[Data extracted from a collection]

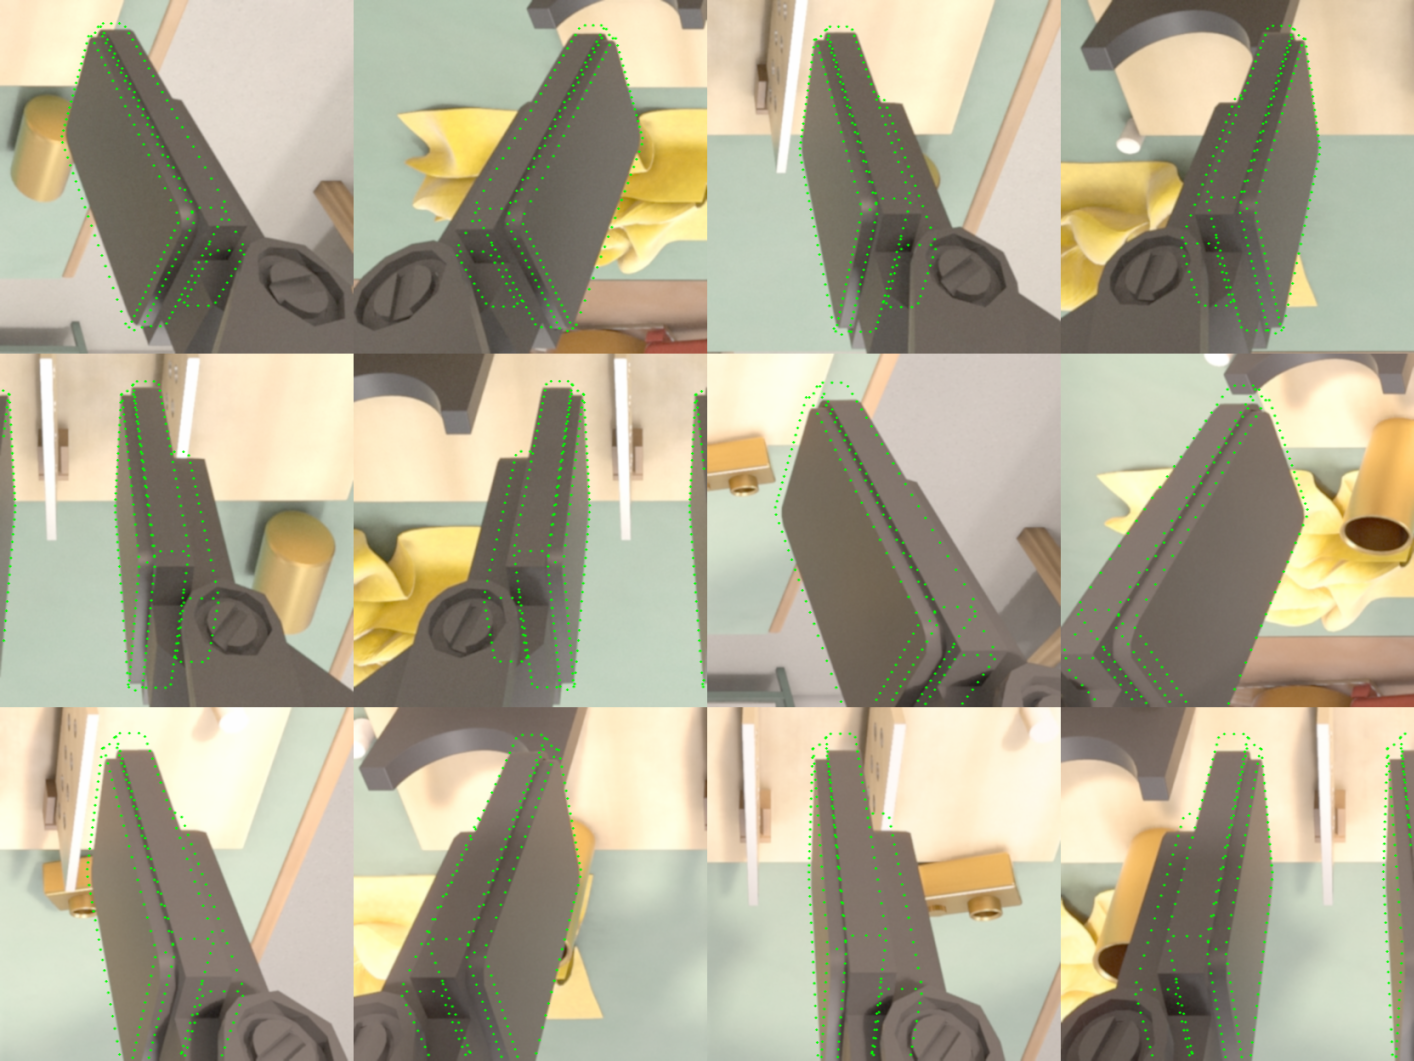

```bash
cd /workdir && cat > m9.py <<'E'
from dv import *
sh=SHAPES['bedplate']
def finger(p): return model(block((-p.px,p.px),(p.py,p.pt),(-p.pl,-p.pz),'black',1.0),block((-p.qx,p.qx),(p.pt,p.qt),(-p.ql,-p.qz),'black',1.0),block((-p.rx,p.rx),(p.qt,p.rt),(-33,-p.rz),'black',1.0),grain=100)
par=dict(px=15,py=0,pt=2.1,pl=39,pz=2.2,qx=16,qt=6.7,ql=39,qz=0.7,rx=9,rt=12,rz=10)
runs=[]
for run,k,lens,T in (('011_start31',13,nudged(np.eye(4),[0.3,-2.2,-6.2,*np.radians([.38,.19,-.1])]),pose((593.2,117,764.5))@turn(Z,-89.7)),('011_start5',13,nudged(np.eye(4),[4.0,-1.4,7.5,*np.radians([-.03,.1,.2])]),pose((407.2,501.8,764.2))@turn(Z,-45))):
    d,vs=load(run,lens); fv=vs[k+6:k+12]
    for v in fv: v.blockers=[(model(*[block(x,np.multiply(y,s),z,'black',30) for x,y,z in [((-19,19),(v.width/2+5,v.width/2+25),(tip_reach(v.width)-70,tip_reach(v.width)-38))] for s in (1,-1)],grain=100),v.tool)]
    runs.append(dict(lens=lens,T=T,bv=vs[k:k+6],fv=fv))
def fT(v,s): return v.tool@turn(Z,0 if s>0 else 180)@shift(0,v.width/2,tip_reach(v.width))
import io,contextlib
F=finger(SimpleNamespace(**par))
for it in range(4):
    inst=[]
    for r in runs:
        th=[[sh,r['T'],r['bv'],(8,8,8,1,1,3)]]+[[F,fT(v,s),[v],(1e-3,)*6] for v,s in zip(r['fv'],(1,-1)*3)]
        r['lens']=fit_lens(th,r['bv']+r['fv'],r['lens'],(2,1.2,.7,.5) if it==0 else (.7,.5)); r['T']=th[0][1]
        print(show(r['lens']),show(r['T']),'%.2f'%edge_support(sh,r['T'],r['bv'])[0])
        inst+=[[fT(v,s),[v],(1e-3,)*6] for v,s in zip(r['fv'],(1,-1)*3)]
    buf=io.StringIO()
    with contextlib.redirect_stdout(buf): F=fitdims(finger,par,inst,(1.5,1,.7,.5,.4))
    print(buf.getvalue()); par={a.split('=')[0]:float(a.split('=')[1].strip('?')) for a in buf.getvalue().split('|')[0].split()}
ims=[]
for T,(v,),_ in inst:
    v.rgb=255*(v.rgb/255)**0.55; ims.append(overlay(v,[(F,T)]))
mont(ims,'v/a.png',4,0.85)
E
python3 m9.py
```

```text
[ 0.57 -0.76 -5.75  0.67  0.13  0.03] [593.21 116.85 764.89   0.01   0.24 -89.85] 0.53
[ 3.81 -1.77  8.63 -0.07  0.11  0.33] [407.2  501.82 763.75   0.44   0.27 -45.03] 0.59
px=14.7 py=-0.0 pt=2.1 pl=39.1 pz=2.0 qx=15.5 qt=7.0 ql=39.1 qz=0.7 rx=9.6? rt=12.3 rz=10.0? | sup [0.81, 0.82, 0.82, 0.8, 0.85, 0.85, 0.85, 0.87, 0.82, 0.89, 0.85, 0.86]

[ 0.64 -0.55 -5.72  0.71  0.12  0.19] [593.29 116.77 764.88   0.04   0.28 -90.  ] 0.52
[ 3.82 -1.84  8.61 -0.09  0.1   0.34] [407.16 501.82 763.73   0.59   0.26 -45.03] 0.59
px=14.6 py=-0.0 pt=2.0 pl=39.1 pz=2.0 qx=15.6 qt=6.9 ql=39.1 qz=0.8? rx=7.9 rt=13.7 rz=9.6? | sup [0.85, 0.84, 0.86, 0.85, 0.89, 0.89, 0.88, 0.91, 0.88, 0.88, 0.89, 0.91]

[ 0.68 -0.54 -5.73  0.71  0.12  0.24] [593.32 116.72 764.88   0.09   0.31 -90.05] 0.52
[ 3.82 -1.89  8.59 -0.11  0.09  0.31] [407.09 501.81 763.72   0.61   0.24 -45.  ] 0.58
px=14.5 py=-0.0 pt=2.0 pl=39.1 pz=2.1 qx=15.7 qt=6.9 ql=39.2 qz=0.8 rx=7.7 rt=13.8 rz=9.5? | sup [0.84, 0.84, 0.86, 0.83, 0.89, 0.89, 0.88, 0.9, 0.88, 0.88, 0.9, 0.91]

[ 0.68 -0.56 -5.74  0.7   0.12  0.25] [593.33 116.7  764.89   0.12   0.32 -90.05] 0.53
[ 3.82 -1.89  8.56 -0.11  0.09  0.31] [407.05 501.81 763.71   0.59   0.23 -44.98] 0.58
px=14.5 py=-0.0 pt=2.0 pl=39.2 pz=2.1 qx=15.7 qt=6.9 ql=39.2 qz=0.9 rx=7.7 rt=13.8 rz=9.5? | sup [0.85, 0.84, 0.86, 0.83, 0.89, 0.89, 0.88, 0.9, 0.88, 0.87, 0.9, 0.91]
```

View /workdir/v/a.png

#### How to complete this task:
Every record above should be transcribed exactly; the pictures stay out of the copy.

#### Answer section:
```bash
cd /workdir && cat > m9.py <<'E'
from dv import *
sh=SHAPES['bedplate']
def finger(p): return model(block((-p.px,p.px),(p.py,p.pt),(-p.pl,-p.pz),'black',1.0),block((-p.qx,p.qx),(p.pt,p.qt),(-p.ql,-p.qz),'black',1.0),block((-p.rx,p.rx),(p.qt,p.rt),(-33,-p.rz),'black',1.0),grain=100)
par=dict(px=15,py=0,pt=2.1,pl=39,pz=2.2,qx=16,qt=6.7,ql=39,qz=0.7,rx=9,rt=12,rz=10)
runs=[]
for run,k,lens,T in (('011_start31',13,nudged(np.eye(4),[0.3,-2.2,-6.2,*np.radians([.38,.19,-.1])]),pose((593.2,117,764.5))@turn(Z,-89.7)),('011_start5',13,nudged(np.eye(4),[4.0,-1.4,7.5,*np.radians([-.03,.1,.2])]),pose((407.2,501.8,764.2))@turn(Z,-45))):
    d,vs=load(run,lens); fv=vs[k+6:k+12]
    for v in fv: v.blockers=[(model(*[block(x,np.multiply(y,s),z,'black',30) for x,y,z in [((-19,19),(v.width/2+5,v.width/2+25),(tip_reach(v.width)-70,tip_reach(v.width)-38))] for s in (1,-1)],grain=100),v.tool)]
    runs.append(dict(lens=lens,T=T,bv=vs[k:k+6],fv=fv))
def fT(v,s): return v.tool@turn(Z,0 if s>0 else 180)@shift(0,v.width/2,tip_reach(v.width))
import io,contextlib
F=finger(SimpleNamespace(**par))
for it in range(4):
    inst=[]
    for r in runs:
        th=[[sh,r['T'],r['bv'],(8,8,8,1,1,3)]]+[[F,fT(v,s),[v],(1e-3,)*6] for v,s in zip(r['fv'],(1,-1)*3)]
        r['lens']=fit_lens(th,r['bv']+r['fv'],r['lens'],(2,1.2,.7,.5) if it==0 else (.7,.5)); r['T']=th[0][1]
        print(show(r['lens']),show(r['T']),'%.2f'%edge_support(sh,r['T'],r['bv'])[0])
        inst+=[[fT(v,s),[v],(1e-3,)*6] for v,s in zip(r['fv'],(1,-1)*3)]
    buf=io.StringIO()
    with contextlib.redirect_stdout(buf): F=fitdims(finger,par,inst,(1.5,1,.7,.5,.4))
    print(buf.getvalue()); par={a.split('=')[0]:float(a.split('=')[1].strip('?')) for a in buf.getvalue().split('|')[0].split()}
ims=[]
for T,(v,),_ in inst:
    v.rgb=255*(v.rgb/255)**0.55; ims.append(overlay(v,[(F,T)]))
mont(ims,'v/a.png',4,0.85)
E
python3 m9.py
```

```text
[ 0.57 -0.76 -5.75  0.67  0.13  0.03] [593.21 116.85 764.89   0.01   0.24 -89.85] 0.53
[ 3.81 -1.77  8.63 -0.07  0.11  0.33] [407.2  501.82 763.75   0.44   0.27 -45.03] 0.59
px=14.7 py=-0.0 pt=2.1 pl=39.1 pz=2.0 qx=15.5 qt=7.0 ql=39.1 qz=0.7 rx=9.6? rt=12.3 rz=10.0? | sup [0.81, 0.82, 0.82, 0.8, 0.85, 0.85, 0.85, 0.87, 0.82, 0.89, 0.85, 0.86]

[ 0.64 -0.55 -5.72  0.71  0.12  0.19] [593.29 116.77 764.88   0.04   0.28 -90.  ] 0.52
[ 3.82 -1.84  8.61 -0.09  0.1   0.34] [407.16 501.82 763.73   0.59   0.26 -45.03] 0.59
px=14.6 py=-0.0 pt=2.0 pl=39.1 pz=2.0 qx=15.6 qt=6.9 ql=39.1 qz=0.8? rx=7.9 rt=13.7 rz=9.6? | sup [0.85, 0.84, 0.86, 0.85, 0.89, 0.89, 0.88, 0.91, 0.88, 0.88, 0.89, 0.91]

[ 0.68 -0.54 -5.73  0.71  0.12  0.24] [593.32 116.72 764.88   0.09   0.31 -90.05] 0.52
[ 3.82 -1.89  8.59 -0.11  0.09  0.31] [407.09 501.81 763.72   0.61   0.24 -45.  ] 0.58
px=14.5 py=-0.0 pt=2.0 pl=39.1 pz=2.1 qx=15.7 qt=6.9 ql=39.2 qz=0.8 rx=7.7 rt=13.8 rz=9.5? | sup [0.84, 0.84, 0.86, 0.83, 0.89, 0.89, 0.88, 0.9, 0.88, 0.88, 0.9, 0.91]

[ 0.68 -0.56 -5.74  0.7   0.12  0.25] [593.33 116.7  764.89   0.12   0.32 -90.05] 0.53
[ 3.82 -1.89  8.56 -0.11  0.09  0.31] [407.05 501.81 763.71   0.59   0.23 -44.98] 0.58
px=14.5 py=-0.0 pt=2.0 pl=39.2 pz=2.1 qx=15.7 qt=6.9 ql=39.2 qz=0.9 rx=7.7 rt=13.8 rz=9.5? | sup [0.85, 0.84, 0.86, 0.83, 0.89, 0.89, 0.88, 0.9, 0.88, 0.87, 0.9, 0.91]
```

View /workdir/v/a.png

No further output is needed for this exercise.